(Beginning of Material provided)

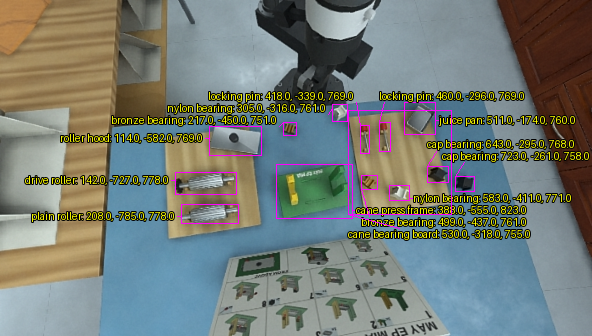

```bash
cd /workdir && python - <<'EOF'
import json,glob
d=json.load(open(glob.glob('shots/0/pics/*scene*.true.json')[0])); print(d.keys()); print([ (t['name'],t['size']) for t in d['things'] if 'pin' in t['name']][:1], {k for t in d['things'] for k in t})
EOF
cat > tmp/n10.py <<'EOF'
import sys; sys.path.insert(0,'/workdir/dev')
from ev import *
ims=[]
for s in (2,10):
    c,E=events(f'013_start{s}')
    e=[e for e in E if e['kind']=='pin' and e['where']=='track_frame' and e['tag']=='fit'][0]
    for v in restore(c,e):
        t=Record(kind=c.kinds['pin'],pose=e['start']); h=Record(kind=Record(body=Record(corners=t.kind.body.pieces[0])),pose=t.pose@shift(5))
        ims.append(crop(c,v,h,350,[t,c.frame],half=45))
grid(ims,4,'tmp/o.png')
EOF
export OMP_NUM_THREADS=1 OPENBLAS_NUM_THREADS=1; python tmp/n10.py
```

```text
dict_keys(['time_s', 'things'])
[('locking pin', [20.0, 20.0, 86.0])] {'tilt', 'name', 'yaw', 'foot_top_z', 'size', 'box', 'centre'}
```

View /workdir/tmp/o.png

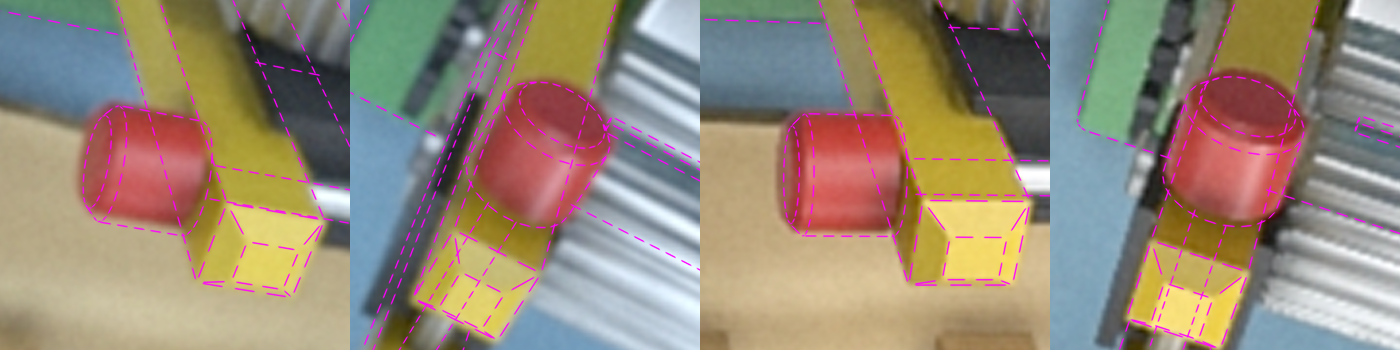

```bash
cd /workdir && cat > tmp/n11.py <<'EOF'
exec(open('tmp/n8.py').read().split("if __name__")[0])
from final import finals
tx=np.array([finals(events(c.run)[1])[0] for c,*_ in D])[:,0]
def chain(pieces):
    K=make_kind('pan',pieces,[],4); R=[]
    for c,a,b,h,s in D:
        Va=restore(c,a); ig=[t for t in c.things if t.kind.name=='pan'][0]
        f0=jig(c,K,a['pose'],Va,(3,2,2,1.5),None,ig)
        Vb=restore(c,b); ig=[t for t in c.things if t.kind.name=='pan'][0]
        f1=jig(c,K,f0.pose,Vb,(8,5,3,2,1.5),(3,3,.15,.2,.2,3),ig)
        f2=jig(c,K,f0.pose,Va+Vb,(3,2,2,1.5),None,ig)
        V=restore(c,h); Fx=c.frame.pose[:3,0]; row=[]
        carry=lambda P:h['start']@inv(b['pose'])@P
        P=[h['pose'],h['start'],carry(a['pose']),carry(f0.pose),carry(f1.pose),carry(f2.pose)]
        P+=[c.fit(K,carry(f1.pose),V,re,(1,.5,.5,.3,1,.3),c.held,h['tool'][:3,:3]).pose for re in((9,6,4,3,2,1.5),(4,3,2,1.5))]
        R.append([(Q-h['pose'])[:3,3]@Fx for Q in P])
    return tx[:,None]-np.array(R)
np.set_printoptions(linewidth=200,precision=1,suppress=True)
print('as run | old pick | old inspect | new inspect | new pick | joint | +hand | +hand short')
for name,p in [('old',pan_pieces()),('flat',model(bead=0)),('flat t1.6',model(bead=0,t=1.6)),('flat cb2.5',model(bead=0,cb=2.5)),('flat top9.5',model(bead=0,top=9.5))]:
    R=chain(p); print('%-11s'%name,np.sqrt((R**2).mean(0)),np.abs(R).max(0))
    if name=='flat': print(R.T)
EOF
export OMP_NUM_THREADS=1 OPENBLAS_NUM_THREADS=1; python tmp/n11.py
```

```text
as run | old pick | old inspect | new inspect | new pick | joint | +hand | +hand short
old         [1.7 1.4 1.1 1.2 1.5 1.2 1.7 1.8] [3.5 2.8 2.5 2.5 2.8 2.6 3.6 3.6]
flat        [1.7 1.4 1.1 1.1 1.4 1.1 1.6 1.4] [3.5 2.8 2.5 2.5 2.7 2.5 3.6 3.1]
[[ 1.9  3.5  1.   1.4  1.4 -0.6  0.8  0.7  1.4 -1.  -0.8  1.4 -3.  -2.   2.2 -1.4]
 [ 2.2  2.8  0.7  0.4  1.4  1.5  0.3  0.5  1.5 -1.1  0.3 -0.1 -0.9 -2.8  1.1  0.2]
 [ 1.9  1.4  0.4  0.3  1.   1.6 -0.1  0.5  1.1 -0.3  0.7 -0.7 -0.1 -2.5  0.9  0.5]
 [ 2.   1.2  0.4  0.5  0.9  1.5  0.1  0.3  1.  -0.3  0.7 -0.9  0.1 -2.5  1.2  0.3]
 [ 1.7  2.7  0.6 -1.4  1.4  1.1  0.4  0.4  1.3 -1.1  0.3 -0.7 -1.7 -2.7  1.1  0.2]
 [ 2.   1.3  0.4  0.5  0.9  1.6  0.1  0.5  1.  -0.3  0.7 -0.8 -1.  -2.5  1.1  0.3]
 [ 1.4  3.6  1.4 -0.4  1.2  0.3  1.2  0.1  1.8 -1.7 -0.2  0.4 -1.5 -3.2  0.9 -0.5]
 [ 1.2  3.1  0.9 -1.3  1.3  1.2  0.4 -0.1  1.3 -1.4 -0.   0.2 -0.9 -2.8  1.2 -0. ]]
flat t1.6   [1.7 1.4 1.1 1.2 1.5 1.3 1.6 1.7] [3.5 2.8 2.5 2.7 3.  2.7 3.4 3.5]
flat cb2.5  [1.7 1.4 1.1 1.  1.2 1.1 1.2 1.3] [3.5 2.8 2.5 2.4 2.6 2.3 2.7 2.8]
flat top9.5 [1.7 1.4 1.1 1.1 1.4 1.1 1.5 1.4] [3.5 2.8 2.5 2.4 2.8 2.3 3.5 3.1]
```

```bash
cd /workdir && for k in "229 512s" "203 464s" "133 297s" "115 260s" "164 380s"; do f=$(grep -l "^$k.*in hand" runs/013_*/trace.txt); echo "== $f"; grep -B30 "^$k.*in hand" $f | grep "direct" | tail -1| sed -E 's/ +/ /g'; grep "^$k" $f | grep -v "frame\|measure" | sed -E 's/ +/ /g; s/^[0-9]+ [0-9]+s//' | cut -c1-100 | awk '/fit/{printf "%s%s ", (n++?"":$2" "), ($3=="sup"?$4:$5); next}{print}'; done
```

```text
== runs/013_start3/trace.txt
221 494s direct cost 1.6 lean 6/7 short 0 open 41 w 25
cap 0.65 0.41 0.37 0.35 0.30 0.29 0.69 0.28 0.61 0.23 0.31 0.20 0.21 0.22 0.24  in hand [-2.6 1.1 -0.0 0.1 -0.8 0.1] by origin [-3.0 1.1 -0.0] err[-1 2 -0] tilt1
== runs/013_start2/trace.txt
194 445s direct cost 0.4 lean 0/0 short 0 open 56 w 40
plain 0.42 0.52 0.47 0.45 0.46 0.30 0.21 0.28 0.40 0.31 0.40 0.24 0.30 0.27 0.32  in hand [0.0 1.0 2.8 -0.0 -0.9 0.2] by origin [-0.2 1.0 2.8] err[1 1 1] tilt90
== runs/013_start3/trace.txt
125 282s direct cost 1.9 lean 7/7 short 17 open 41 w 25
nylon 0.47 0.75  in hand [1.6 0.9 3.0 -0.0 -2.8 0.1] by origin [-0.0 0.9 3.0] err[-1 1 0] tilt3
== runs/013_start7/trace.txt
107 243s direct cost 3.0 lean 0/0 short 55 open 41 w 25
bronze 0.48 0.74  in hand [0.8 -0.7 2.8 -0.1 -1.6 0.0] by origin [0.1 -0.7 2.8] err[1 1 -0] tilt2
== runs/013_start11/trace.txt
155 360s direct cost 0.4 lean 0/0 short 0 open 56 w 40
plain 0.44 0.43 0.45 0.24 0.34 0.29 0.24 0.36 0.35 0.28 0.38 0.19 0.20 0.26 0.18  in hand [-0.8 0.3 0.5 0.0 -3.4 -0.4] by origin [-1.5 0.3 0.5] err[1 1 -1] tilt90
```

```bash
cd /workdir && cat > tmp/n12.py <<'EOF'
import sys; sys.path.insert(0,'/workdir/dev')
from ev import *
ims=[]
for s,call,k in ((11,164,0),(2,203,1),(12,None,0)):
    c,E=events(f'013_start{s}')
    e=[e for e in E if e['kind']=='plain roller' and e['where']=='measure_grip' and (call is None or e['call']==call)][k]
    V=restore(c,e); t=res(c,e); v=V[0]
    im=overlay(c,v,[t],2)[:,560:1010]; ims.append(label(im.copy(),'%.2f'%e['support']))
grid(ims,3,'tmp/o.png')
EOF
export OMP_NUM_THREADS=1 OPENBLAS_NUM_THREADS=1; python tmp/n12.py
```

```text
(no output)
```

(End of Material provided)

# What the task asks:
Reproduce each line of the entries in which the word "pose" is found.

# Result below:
        t=Record(kind=c.kinds['pin'],pose=e['start']); h=Record(kind=Record(body=Record(corners=t.kind.body.pieces[0])),pose=t.pose@shift(5))
        f0=jig(c,K,a['pose'],Va,(3,2,2,1.5),None,ig)
        f1=jig(c,K,f0.pose,Vb,(8,5,3,2,1.5),(3,3,.15,.2,.2,3),ig)
        f2=jig(c,K,f0.pose,Va+Vb,(3,2,2,1.5),None,ig)
        V=restore(c,h); Fx=c.frame.pose[:3,0]; row=[]
        carry=lambda P:h['start']@inv(b['pose'])@P
        P=[h['pose'],h['start'],carry(a['pose']),carry(f0.pose),carry(f1.pose),carry(f2.pose)]
        P+=[c.fit(K,carry(f1.pose),V,re,(1,.5,.5,.3,1,.3),c.held,h['tool'][:3,:3]).pose for re in((9,6,4,3,2,1.5),(4,3,2,1.5))]
        R.append([(Q-h['pose'])[:3,3]@Fx for Q in P])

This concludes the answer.